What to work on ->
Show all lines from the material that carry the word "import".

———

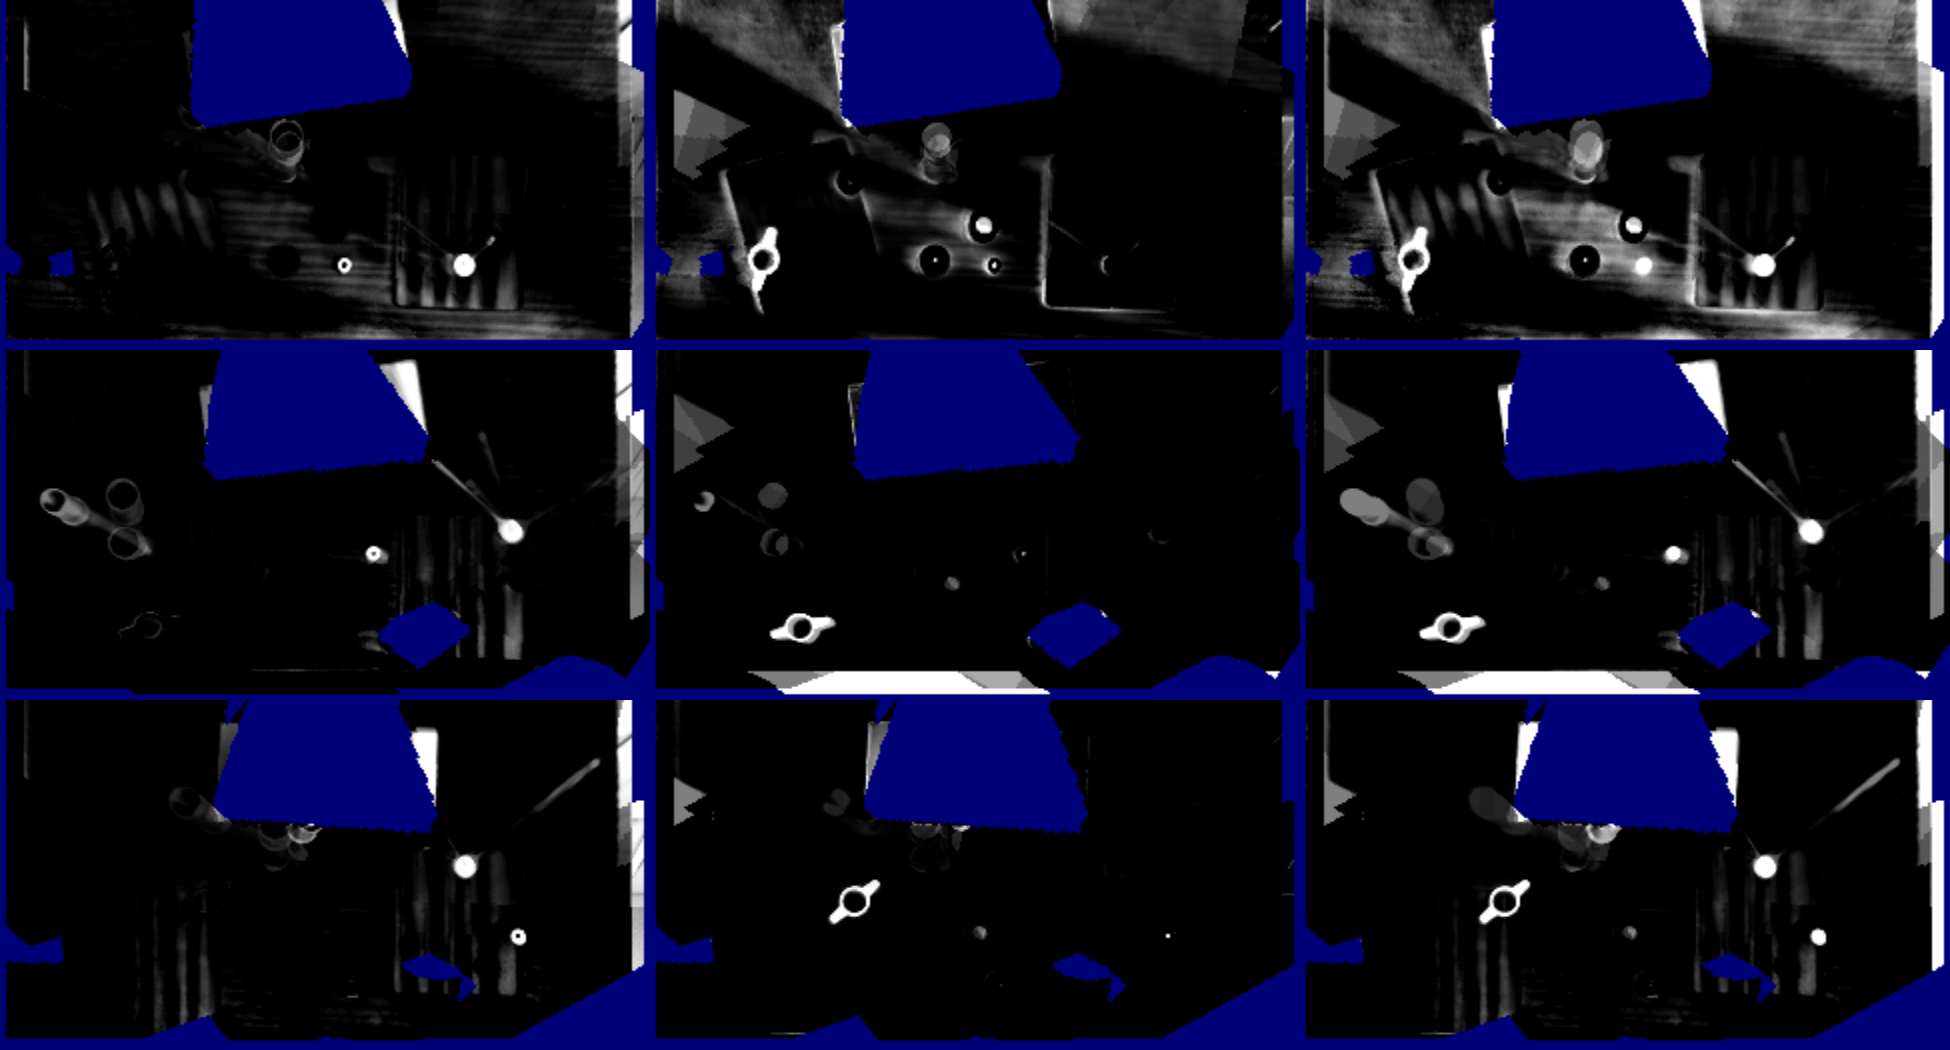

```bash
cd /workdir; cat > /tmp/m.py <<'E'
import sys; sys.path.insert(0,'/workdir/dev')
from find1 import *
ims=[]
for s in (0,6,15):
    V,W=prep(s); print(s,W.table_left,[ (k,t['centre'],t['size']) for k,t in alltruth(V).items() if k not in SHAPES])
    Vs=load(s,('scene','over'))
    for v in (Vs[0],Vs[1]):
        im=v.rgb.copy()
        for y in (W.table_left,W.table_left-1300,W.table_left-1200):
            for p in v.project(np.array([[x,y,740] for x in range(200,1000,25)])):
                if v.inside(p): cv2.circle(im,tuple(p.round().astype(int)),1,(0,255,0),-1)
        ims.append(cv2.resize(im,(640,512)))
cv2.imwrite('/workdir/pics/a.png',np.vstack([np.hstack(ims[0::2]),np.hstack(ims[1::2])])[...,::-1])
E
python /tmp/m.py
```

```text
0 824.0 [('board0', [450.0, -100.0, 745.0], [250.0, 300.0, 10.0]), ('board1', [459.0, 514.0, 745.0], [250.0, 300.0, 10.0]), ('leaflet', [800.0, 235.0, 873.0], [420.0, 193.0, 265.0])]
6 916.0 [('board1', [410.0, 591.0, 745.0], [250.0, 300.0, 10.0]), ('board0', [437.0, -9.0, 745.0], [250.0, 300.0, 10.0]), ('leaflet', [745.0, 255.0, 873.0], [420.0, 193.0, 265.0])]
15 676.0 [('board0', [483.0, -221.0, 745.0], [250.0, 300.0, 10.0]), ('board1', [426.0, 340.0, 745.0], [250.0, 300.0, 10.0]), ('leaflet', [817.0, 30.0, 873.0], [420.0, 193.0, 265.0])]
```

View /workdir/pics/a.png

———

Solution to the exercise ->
import sys; sys.path.insert(0,'/workdir/dev')
from find1 import *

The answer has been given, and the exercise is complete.